Entonces la primera policía me dijo:

—Mira, muñeca, tú estás demasiado buena para aguantar eso.

—Elaine, no llames muñeca a la sospechosa —interrumpió la segunda.

—Cállate, Carol. Ella ya no es sospechosa de nada. Ese idiota no tiene ningún derecho a tratarte así —me dijo Elaine—. ¡Mírate en el espejo! ¡Estás buenísima! Yo te garantizo que hay toneladas de hombres y mujeres que se morirían por ti —afirmó guiñándome un ojo—. Me alegro de que no vayamos a arrestarte, pero créeme que me habría encantado cachearte para ver si llevabas un arma escondida.

—¡Elaine, por favor! ¡Éste no es el lugar ni el momento!
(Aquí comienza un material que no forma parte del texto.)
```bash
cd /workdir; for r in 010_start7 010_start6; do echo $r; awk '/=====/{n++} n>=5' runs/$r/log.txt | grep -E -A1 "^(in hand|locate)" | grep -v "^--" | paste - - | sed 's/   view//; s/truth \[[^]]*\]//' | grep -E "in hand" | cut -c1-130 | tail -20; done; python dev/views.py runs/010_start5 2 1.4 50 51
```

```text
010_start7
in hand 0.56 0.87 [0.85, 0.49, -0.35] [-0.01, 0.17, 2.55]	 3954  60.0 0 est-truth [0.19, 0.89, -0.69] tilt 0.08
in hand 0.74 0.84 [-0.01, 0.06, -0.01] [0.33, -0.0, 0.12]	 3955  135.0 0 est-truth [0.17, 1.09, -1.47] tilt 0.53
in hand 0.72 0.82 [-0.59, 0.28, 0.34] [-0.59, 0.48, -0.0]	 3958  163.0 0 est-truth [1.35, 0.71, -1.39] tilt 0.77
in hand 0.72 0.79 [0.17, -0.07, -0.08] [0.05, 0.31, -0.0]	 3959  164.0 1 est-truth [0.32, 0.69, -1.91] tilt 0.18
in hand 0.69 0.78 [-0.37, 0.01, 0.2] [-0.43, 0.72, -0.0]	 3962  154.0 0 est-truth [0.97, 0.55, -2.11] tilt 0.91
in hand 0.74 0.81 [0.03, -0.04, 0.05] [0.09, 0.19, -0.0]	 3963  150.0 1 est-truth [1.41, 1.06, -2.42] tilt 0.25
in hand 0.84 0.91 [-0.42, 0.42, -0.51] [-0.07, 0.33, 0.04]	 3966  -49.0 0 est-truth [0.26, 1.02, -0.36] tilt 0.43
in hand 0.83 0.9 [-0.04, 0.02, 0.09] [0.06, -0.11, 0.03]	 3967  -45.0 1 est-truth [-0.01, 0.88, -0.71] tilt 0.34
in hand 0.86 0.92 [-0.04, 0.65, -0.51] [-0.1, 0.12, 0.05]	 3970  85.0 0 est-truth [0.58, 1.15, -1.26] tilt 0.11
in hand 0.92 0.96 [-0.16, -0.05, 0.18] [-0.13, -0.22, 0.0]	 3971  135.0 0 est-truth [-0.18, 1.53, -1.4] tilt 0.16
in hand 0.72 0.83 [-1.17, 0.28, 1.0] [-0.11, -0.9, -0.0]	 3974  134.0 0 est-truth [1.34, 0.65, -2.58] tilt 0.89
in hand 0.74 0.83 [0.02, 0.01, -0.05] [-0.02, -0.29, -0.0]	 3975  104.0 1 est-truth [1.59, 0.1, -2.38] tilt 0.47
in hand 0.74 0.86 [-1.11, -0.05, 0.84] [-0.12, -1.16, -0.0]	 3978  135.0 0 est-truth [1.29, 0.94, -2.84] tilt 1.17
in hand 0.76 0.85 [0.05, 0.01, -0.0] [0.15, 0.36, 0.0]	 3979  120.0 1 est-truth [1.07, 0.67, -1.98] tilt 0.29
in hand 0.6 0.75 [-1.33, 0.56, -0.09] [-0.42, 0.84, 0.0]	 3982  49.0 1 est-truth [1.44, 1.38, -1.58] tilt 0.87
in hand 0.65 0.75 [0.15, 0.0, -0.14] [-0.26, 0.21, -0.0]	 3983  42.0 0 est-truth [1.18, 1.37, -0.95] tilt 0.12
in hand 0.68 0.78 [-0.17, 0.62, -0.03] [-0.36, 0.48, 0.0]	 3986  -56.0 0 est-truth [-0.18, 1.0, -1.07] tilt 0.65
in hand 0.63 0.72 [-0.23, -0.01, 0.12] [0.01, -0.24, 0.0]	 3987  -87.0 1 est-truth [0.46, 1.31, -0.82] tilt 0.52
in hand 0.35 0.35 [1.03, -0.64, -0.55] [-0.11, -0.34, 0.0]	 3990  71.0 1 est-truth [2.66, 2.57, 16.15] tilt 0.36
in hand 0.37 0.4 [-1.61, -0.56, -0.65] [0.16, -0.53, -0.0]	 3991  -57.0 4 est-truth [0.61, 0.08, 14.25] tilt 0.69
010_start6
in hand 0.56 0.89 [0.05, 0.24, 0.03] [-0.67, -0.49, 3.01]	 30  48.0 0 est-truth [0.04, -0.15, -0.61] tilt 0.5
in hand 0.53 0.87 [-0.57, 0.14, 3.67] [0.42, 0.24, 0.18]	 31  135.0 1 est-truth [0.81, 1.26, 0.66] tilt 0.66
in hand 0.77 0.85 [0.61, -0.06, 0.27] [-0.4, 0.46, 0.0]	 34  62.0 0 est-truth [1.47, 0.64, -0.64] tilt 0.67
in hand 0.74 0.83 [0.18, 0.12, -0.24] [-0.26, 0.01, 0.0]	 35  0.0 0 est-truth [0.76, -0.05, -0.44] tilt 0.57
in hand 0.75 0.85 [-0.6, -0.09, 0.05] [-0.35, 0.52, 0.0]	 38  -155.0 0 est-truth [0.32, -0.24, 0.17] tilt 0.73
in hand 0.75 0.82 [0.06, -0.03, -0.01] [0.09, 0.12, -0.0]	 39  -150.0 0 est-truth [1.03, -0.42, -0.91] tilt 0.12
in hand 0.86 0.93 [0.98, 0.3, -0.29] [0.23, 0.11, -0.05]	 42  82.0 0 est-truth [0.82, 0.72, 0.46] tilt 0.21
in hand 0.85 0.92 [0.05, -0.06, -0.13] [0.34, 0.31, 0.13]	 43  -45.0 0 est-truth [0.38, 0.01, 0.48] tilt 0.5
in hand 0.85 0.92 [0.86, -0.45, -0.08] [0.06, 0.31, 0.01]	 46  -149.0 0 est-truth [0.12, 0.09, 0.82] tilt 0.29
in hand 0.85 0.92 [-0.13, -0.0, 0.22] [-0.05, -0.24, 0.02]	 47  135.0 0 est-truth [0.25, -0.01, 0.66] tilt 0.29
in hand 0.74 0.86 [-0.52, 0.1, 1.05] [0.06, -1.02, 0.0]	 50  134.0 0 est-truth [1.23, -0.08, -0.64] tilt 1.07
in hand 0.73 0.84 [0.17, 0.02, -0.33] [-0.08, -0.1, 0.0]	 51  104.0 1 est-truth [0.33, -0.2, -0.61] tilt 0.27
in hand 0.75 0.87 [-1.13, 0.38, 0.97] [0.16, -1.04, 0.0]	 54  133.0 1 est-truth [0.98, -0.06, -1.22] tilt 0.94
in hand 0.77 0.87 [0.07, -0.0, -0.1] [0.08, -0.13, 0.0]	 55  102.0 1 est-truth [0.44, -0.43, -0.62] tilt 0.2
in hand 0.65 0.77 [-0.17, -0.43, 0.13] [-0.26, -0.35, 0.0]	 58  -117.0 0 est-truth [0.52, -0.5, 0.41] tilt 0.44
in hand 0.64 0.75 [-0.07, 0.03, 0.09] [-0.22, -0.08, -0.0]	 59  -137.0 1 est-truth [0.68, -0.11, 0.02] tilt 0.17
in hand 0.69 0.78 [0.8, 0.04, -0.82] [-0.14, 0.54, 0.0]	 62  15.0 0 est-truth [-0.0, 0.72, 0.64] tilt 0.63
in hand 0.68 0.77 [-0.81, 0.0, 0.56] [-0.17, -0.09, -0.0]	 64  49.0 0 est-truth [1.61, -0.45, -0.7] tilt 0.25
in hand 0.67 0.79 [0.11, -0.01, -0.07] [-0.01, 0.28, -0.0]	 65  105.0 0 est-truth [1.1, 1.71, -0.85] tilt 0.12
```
—Pero ¿qué te pasa, Carol?

—Es que es lesbiana —me susurró Carol.

—No tienes que susurrarlo —contestó Elaine—, porque si yo fuera heterosexual no lo dirías a escondidas. Estoy muy orgullosa de ser lesbiana, y lo digo a gritos si me da la gana.

—No hace falta que lo grites, porque ya estamos hartos de oírlo —intervino uno de los policías del sofá, y los demás se rieron a carcajadas.

—Si no fueras un cabrón y un impotente, a lo mejor me ofenderías, imbécil —dijo Elaine con desdén.

—Un día te van a acusar de acoso sexual —advirtió Carol.

—Yo no estoy acosando a esta chica, simplemente le estoy diciendo la verdad.

Adam las interrumpió.

—¡Callaos, coño, que no podemos oír el partido!

—Cállate tú, idiota —contestó Elaine, e inmediatamente le preguntó—: Oye, ¿quién va ganando?

Ganaban los Yankees, pero yo sentía que lo había perdido absolutamente todo.